Hi. Given that none of you appeared to have lived in the property, I'm afraid that you won't be able to avoid paying CGT assuming that you sold the house for more than the sum of the purchase price, the costs of purchase and sale and the renovation costs. You will each have a share of the gain of around £42,333 (£127,333 / 3) of which the first £11,100 for each of you will be tax free due to the annual CGT exemption. Therefore, you will each have a net taxable gain of some £31,233. There are two rates of CGT, 18% and 28%. The rate or combination of rates that you will each pay will be dependent on your respective incomes in the tax year you sold the property. Take a look here for information on how to work out your CGT rate. You cannot pay more than 28% in CGT. If you look at HS283, you will see that you only qualify for reliefs if the property was occupied as your main home. There are no other reliefs. Regardless of whether your rental income exceeded the expenses or not, you should each have been disclosing it to HMRC in self-assessment tax returns. I hope this helps but let me know if you have any further questions.
Customer: replied 1 year ago.
we have paid council tax and we have our names on utility bills at the property. Can we not class this as living there ?

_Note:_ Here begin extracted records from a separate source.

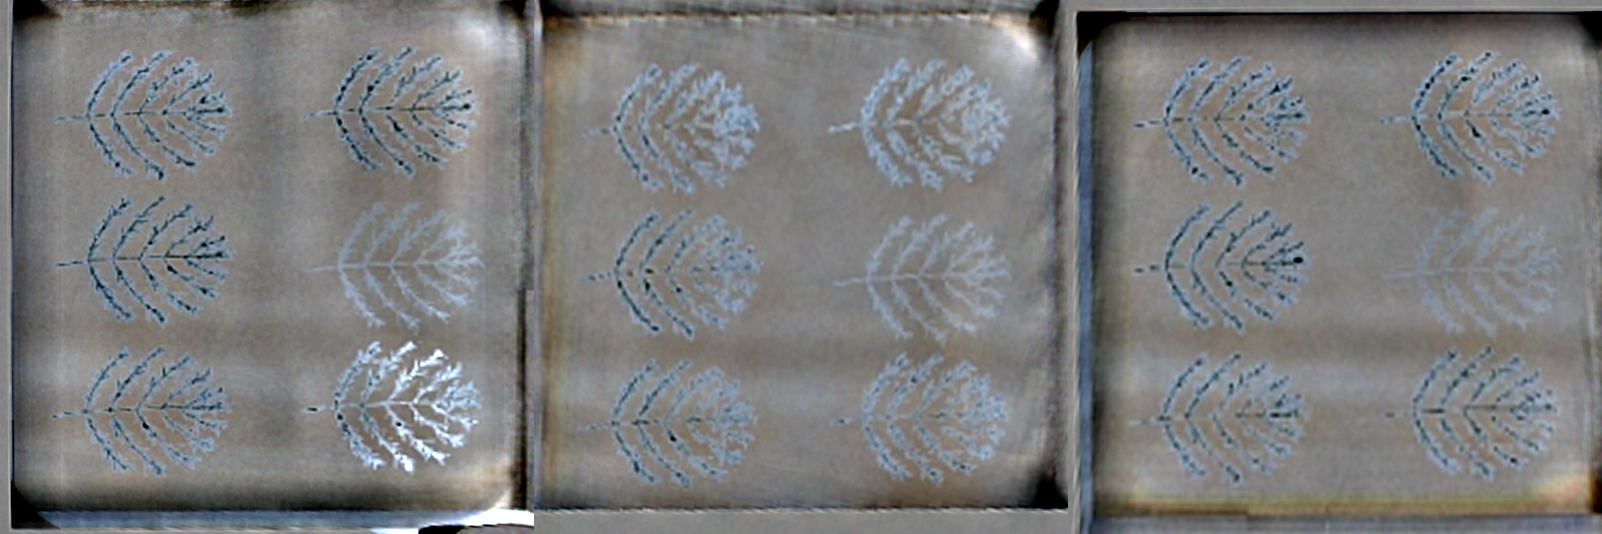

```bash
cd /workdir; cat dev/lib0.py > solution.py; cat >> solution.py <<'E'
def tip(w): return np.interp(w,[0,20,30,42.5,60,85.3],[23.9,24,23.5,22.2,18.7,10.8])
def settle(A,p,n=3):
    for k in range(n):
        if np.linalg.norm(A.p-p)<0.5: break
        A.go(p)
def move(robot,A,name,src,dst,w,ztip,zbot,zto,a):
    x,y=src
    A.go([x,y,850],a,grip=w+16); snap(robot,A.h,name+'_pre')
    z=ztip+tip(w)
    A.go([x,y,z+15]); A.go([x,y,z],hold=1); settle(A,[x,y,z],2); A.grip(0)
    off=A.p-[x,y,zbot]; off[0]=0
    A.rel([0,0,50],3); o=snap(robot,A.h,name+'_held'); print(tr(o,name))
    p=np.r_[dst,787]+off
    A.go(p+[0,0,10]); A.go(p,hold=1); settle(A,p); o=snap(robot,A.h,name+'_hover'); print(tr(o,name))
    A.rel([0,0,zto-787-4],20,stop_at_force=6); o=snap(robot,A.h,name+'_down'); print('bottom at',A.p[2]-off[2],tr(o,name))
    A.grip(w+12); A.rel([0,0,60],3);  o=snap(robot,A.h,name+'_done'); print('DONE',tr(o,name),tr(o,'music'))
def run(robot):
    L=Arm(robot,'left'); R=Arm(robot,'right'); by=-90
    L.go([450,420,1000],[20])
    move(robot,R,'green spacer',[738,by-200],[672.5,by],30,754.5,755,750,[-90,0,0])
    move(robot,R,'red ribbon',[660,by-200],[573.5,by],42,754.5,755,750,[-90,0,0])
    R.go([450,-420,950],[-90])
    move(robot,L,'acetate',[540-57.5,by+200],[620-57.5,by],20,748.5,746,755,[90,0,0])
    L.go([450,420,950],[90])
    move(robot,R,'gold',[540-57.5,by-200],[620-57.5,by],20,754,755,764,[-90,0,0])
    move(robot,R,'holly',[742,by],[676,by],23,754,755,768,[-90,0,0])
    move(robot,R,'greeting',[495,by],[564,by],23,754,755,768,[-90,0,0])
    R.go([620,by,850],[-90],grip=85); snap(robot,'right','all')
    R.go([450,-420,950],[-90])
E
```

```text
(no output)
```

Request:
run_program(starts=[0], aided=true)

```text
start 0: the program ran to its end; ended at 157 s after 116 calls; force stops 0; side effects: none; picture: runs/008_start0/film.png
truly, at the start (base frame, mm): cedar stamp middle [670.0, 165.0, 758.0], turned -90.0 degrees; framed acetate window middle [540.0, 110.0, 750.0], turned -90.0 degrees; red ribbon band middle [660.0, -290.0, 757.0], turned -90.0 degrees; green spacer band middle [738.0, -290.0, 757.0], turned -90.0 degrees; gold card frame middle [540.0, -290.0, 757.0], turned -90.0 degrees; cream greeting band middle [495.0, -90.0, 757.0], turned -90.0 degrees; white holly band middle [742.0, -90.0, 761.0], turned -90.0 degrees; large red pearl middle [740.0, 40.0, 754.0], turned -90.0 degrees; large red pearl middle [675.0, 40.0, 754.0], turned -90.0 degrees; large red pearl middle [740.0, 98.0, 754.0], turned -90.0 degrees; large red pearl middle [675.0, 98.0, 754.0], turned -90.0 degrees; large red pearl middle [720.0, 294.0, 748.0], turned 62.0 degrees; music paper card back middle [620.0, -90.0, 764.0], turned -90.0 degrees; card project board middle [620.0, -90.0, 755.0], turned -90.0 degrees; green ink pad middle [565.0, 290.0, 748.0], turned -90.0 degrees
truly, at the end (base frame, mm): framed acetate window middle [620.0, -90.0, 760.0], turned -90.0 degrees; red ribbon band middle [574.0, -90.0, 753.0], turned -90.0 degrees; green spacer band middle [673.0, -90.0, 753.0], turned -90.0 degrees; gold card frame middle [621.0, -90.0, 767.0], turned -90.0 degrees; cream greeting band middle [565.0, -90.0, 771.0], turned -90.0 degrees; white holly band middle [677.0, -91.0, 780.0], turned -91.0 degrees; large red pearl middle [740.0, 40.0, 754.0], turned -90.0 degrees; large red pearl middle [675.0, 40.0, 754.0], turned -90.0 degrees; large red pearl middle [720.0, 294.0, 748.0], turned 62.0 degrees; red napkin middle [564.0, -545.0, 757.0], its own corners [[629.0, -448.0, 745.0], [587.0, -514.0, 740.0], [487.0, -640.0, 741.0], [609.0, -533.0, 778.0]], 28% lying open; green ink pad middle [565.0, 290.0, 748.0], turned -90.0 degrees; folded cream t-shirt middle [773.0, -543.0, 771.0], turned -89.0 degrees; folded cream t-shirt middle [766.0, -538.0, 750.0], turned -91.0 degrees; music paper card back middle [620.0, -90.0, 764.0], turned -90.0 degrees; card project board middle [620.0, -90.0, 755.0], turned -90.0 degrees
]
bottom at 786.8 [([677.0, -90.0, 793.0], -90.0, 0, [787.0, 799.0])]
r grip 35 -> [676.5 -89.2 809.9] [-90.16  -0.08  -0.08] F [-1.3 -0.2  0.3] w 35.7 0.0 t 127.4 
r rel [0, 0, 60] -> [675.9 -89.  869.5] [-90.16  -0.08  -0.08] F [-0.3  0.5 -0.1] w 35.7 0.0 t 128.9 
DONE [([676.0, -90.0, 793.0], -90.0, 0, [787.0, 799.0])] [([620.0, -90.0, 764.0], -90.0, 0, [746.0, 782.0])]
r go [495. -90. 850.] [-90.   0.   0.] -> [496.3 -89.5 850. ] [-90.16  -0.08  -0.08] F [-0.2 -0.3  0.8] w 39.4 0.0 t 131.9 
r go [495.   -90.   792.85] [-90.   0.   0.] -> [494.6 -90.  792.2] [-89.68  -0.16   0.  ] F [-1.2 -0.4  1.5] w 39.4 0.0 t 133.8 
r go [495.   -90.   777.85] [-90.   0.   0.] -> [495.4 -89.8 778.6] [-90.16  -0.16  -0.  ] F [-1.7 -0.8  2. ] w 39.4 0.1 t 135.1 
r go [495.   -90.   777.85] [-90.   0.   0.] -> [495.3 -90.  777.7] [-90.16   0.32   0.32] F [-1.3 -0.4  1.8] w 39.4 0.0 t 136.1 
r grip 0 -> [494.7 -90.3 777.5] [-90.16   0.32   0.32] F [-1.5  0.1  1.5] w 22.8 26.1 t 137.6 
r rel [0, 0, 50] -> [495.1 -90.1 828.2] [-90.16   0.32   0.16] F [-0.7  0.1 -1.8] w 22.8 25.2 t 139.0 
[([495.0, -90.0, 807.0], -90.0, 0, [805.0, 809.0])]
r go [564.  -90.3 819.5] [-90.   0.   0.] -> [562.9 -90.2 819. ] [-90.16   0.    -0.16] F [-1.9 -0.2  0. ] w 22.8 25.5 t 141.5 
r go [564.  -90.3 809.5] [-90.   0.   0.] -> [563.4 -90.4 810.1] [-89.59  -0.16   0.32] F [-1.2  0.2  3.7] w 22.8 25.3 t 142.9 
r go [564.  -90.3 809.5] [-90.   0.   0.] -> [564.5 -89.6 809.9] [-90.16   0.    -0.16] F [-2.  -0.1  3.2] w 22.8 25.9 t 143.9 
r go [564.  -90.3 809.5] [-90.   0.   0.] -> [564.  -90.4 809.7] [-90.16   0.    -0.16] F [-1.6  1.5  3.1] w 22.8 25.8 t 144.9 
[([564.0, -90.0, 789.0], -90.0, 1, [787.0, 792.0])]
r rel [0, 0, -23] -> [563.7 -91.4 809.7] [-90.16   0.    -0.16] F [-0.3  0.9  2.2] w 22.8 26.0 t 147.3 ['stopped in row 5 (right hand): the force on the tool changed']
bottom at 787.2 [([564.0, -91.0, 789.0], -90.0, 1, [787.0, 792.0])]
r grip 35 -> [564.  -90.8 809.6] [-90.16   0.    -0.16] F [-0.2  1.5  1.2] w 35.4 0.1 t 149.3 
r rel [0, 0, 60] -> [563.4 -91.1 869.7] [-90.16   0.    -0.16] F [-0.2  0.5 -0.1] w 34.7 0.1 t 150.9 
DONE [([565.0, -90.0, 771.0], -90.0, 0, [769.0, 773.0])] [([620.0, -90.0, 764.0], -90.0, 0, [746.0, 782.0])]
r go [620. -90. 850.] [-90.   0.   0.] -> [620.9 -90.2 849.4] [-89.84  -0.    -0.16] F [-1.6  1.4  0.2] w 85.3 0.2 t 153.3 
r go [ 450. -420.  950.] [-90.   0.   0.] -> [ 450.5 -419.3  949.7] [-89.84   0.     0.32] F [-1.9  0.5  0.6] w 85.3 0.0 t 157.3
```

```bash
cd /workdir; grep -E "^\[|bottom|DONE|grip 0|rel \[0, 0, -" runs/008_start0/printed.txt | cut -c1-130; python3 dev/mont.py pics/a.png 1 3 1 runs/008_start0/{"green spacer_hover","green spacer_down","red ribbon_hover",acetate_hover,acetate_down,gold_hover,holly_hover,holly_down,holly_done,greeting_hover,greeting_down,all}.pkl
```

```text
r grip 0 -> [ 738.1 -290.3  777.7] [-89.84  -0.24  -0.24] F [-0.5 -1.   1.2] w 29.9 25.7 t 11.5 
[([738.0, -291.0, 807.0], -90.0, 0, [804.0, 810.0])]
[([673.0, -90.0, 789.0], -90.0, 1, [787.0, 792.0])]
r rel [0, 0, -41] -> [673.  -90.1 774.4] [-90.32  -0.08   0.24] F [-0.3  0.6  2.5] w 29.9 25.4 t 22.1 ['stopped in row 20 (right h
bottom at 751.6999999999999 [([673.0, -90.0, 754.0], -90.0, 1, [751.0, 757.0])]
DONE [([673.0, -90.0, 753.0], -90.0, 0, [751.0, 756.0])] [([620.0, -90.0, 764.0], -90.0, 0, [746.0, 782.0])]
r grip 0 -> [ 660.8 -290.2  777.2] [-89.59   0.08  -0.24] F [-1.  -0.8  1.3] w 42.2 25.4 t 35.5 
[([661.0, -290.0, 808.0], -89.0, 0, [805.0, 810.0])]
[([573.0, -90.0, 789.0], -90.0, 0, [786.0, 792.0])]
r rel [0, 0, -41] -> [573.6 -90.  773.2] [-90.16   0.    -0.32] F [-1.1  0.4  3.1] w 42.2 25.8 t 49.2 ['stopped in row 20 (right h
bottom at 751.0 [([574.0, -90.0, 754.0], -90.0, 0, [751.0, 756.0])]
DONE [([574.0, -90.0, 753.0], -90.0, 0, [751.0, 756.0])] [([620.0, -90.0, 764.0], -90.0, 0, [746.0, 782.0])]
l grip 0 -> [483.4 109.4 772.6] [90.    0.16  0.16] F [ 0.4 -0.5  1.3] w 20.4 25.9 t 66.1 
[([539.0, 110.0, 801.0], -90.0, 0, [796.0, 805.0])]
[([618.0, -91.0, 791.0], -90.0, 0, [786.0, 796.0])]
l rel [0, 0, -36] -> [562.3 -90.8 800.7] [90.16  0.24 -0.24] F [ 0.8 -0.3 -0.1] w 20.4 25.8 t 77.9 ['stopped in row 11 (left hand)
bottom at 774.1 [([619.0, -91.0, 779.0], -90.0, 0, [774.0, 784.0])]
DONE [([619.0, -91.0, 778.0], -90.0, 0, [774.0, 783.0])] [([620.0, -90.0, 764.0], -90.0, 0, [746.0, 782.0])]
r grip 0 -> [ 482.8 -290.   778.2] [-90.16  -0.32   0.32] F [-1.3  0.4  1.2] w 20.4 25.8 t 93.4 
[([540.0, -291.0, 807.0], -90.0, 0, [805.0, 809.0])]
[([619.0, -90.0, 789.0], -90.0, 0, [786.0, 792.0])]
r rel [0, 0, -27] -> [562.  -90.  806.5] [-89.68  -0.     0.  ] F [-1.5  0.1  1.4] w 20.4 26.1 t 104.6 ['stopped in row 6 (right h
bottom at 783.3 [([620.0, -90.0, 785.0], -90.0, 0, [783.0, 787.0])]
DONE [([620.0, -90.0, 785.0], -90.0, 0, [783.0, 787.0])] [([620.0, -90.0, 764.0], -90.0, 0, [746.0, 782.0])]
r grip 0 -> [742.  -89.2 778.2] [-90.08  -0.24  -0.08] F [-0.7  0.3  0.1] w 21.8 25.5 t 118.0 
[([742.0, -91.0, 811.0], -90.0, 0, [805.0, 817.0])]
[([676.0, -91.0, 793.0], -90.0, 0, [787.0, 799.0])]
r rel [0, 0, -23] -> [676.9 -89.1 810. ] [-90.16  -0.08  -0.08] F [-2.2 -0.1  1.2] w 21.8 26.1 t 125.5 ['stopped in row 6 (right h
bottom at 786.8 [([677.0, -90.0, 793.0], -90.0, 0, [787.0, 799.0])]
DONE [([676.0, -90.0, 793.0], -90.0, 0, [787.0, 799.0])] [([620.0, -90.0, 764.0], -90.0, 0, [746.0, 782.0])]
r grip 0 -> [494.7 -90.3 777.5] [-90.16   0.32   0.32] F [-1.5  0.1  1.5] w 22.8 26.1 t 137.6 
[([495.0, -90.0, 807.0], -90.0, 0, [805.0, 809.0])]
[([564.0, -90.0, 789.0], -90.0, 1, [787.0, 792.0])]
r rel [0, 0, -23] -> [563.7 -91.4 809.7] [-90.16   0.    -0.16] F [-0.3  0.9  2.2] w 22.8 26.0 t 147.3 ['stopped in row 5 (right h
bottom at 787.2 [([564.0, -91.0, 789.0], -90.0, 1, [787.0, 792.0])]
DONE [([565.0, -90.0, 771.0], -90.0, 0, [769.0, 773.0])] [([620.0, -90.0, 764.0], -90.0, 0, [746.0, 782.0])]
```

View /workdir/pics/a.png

Expert:  TonyTax replied 1 year ago.
You let the property so, by definition, it cannot have been your main home before January 2016. HMRC will almost certainly ask you to prove that you lived in the property if you wish to claim some main residence relief and letting relief. Any deduction you did get would be very small as the reliefs are time based. You cannot write off a taxable gain entirely by claiming to have lived there for a few months. Example 9 in HS283 demonstrates that.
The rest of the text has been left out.